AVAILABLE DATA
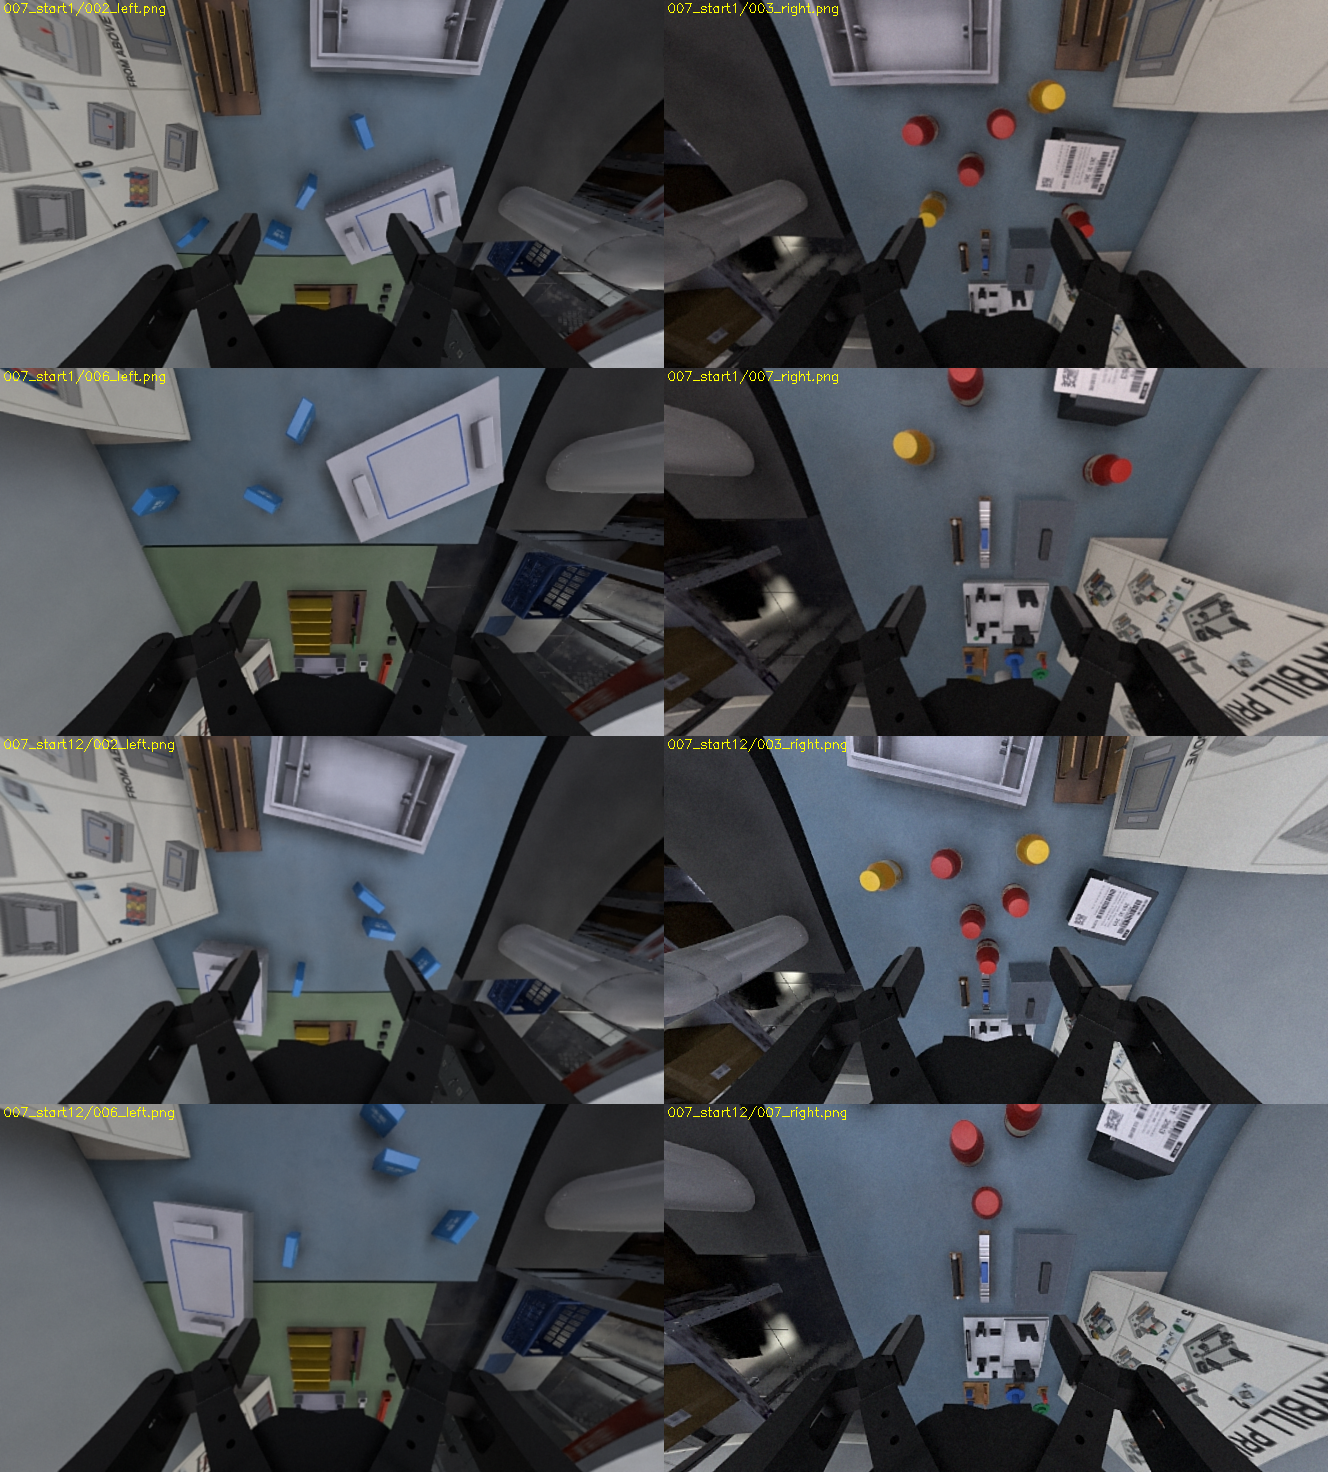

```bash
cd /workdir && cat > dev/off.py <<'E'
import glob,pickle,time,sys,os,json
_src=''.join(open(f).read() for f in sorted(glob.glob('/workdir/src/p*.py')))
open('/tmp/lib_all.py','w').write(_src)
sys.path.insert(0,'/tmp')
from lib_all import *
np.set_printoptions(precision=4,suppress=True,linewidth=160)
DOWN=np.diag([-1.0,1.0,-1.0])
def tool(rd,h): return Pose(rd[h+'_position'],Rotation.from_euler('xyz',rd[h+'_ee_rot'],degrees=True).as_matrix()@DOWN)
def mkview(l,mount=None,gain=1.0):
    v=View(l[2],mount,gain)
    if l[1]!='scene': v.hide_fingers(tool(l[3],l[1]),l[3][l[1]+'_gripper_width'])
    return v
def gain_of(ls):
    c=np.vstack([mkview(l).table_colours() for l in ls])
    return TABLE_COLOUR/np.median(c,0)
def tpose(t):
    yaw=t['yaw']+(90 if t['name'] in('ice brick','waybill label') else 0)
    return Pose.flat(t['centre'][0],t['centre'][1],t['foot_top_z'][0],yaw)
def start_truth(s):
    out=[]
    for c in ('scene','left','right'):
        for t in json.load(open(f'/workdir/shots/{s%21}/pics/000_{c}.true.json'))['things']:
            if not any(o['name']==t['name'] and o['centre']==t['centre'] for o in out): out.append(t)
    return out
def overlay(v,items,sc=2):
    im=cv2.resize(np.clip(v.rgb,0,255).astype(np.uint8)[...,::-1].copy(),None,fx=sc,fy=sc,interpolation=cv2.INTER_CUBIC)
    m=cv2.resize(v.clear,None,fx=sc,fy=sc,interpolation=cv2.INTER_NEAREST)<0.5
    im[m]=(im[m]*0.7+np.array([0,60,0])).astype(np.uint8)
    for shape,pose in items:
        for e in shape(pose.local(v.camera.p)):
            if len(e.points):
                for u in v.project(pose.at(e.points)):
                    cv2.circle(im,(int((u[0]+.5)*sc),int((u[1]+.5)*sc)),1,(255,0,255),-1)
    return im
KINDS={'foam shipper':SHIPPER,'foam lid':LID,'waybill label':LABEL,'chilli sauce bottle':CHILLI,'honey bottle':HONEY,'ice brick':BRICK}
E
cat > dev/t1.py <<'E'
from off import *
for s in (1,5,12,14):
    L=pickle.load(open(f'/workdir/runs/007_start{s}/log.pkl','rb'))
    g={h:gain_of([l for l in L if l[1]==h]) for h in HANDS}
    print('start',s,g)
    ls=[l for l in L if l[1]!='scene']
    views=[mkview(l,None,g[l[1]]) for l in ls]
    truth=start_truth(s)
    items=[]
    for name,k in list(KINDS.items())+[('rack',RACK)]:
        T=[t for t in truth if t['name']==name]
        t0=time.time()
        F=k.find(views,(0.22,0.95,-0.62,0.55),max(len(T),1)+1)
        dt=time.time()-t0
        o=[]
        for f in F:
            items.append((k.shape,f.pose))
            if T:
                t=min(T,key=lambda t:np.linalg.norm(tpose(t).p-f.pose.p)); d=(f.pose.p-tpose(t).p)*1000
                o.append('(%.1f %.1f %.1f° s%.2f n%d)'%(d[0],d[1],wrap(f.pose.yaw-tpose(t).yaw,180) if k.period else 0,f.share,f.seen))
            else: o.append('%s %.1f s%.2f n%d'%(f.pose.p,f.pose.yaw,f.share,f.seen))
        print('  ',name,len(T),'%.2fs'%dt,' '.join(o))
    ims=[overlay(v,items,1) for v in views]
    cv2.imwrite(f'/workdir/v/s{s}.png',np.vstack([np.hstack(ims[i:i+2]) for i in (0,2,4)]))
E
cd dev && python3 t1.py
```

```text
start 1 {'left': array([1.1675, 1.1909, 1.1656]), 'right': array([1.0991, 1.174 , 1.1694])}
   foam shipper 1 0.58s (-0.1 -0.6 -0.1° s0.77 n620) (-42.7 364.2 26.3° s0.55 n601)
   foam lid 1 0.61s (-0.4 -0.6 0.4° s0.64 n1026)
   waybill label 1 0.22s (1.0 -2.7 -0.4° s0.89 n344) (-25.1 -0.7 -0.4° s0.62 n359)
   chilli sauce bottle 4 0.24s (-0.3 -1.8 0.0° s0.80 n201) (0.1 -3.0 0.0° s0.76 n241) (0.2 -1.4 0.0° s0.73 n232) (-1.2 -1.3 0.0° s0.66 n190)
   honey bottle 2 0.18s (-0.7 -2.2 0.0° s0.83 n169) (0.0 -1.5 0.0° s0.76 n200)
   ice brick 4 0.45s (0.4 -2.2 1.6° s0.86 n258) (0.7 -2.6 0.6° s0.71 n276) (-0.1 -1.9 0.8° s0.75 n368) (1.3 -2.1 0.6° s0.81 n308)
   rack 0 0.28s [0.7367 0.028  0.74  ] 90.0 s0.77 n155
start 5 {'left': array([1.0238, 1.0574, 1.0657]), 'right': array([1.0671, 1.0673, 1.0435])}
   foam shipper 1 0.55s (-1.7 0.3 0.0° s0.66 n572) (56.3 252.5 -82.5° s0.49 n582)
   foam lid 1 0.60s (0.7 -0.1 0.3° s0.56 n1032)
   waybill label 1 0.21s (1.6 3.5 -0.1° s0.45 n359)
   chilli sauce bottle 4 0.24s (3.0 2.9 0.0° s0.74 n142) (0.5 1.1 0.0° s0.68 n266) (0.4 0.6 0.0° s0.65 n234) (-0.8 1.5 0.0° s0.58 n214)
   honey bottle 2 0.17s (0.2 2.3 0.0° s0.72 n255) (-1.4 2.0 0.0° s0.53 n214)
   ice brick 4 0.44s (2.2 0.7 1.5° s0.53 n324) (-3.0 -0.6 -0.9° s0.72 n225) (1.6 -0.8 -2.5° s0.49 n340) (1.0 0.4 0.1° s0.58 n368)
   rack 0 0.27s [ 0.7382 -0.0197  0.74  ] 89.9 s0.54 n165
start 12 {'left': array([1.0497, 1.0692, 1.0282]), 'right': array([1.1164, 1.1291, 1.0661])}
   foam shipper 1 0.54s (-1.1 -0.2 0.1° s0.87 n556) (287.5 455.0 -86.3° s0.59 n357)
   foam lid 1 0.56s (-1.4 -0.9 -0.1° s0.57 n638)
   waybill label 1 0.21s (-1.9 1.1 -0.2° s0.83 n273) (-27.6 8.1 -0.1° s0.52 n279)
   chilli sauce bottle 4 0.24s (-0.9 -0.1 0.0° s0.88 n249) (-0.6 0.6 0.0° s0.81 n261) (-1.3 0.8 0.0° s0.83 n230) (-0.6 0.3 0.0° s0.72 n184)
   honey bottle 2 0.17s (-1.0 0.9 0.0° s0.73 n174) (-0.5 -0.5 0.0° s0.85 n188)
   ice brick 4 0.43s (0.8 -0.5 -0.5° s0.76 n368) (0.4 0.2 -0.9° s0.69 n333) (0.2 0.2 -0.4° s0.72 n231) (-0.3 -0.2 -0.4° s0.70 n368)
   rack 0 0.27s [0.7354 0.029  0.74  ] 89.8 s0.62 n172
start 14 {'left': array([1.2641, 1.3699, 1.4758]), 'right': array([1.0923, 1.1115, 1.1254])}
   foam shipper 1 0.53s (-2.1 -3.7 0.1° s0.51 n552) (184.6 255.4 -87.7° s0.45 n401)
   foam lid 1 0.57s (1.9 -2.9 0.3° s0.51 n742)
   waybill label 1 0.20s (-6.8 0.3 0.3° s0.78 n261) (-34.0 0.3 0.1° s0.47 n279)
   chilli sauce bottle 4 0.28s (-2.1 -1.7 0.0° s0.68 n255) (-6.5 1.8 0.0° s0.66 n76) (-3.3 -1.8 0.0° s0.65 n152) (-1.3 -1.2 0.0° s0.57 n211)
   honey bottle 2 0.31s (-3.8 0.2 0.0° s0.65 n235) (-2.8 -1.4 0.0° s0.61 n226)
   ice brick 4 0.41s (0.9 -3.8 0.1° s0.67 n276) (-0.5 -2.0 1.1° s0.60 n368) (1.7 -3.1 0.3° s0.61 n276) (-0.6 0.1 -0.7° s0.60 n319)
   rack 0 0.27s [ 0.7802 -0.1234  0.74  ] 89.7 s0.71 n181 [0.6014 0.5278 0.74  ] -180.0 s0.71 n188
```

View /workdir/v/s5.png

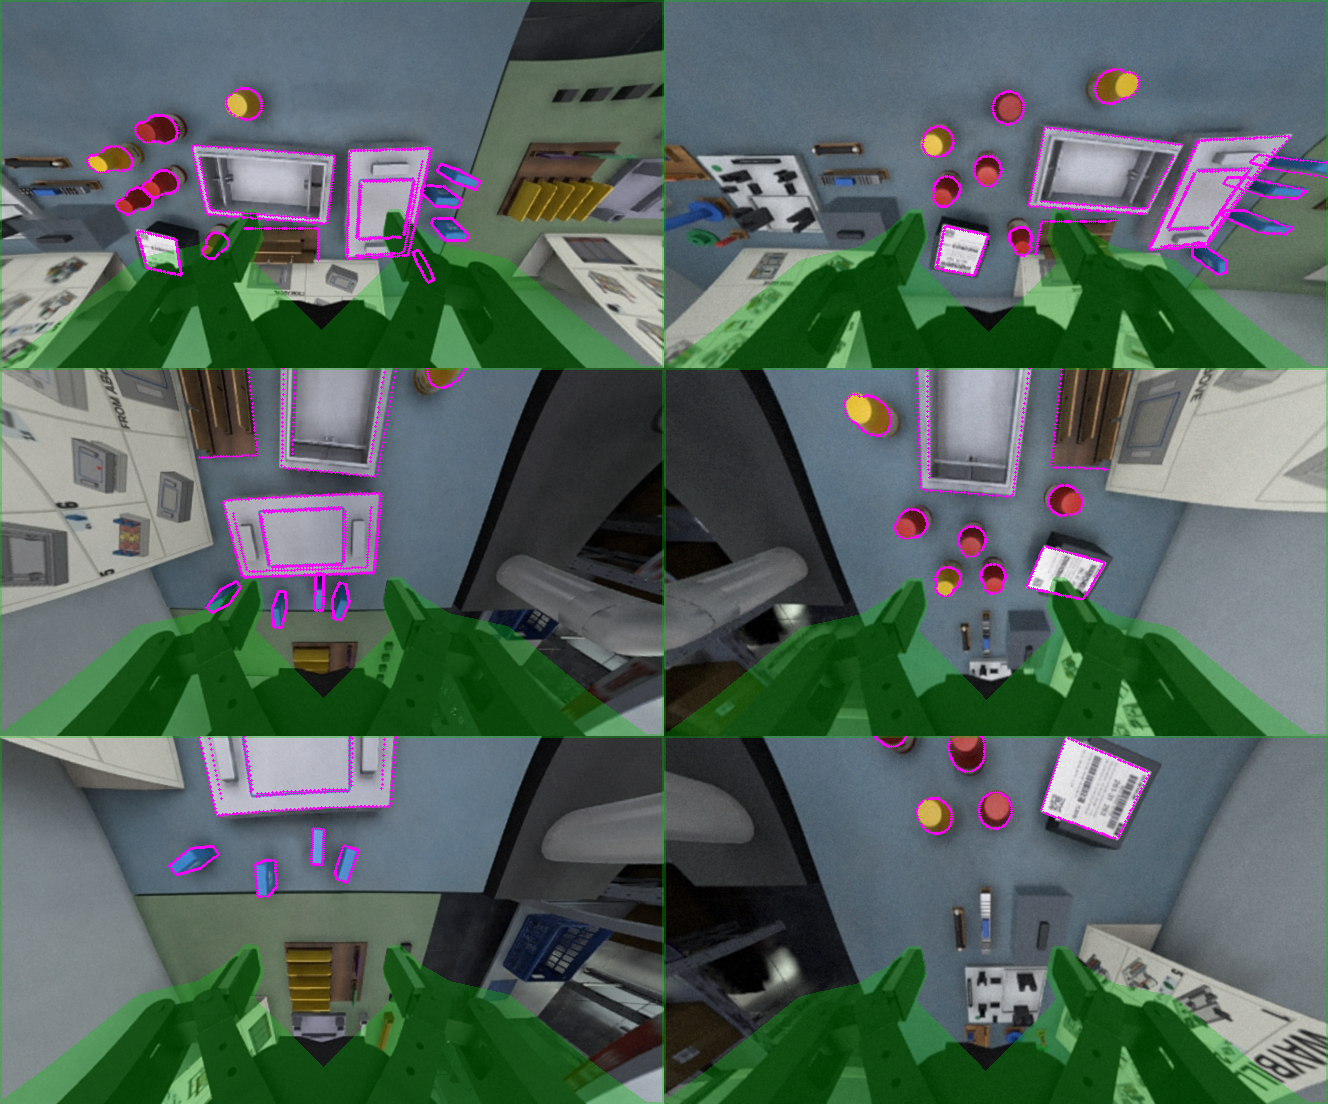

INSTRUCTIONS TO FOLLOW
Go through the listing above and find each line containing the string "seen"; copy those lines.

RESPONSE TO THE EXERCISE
                o.append('(%.1f %.1f %.1f° s%.2f n%d)'%(d[0],d[1],wrap(f.pose.yaw-tpose(t).yaw,180) if k.period else 0,f.share,f.seen))
            else: o.append('%s %.1f s%.2f n%d'%(f.pose.p,f.pose.yaw,f.share,f.seen))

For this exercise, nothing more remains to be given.